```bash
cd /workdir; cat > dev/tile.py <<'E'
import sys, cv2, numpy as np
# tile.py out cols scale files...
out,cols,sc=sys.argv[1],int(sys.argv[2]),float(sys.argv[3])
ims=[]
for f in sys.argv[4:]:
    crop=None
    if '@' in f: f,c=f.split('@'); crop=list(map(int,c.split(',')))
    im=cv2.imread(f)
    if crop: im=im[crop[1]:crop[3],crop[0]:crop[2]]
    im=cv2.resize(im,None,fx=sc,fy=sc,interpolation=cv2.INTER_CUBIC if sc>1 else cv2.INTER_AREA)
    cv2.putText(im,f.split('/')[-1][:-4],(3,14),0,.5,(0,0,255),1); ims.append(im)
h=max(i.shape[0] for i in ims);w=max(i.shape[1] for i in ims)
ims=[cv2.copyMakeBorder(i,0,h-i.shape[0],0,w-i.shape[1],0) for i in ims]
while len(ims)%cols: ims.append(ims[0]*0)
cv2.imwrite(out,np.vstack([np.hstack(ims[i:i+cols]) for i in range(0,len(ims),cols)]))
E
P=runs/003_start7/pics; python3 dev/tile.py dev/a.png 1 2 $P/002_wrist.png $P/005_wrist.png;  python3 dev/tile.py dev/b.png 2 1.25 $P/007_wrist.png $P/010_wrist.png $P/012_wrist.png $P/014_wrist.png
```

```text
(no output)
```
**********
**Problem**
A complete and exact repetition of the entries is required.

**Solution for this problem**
```bash
cd /workdir; cat > dev/tile.py <<'E'
import sys, cv2, numpy as np
# tile.py out cols scale files...
out,cols,sc=sys.argv[1],int(sys.argv[2]),float(sys.argv[3])
ims=[]
for f in sys.argv[4:]:
    crop=None
    if '@' in f: f,c=f.split('@'); crop=list(map(int,c.split(',')))
    im=cv2.imread(f)
    if crop: im=im[crop[1]:crop[3],crop[0]:crop[2]]
    im=cv2.resize(im,None,fx=sc,fy=sc,interpolation=cv2.INTER_CUBIC if sc>1 else cv2.INTER_AREA)
    cv2.putText(im,f.split('/')[-1][:-4],(3,14),0,.5,(0,0,255),1); ims.append(im)
h=max(i.shape[0] for i in ims);w=max(i.shape[1] for i in ims)
ims=[cv2.copyMakeBorder(i,0,h-i.shape[0],0,w-i.shape[1],0) for i in ims]
while len(ims)%cols: ims.append(ims[0]*0)
cv2.imwrite(out,np.vstack([np.hstack(ims[i:i+cols]) for i in range(0,len(ims),cols)]))
E
P=runs/003_start7/pics; python3 dev/tile.py dev/a.png 1 2 $P/002_wrist.png $P/005_wrist.png;  python3 dev/tile.py dev/b.png 2 1.25 $P/007_wrist.png $P/010_wrist.png $P/012_wrist.png $P/014_wrist.png
```

```text
(no output)
```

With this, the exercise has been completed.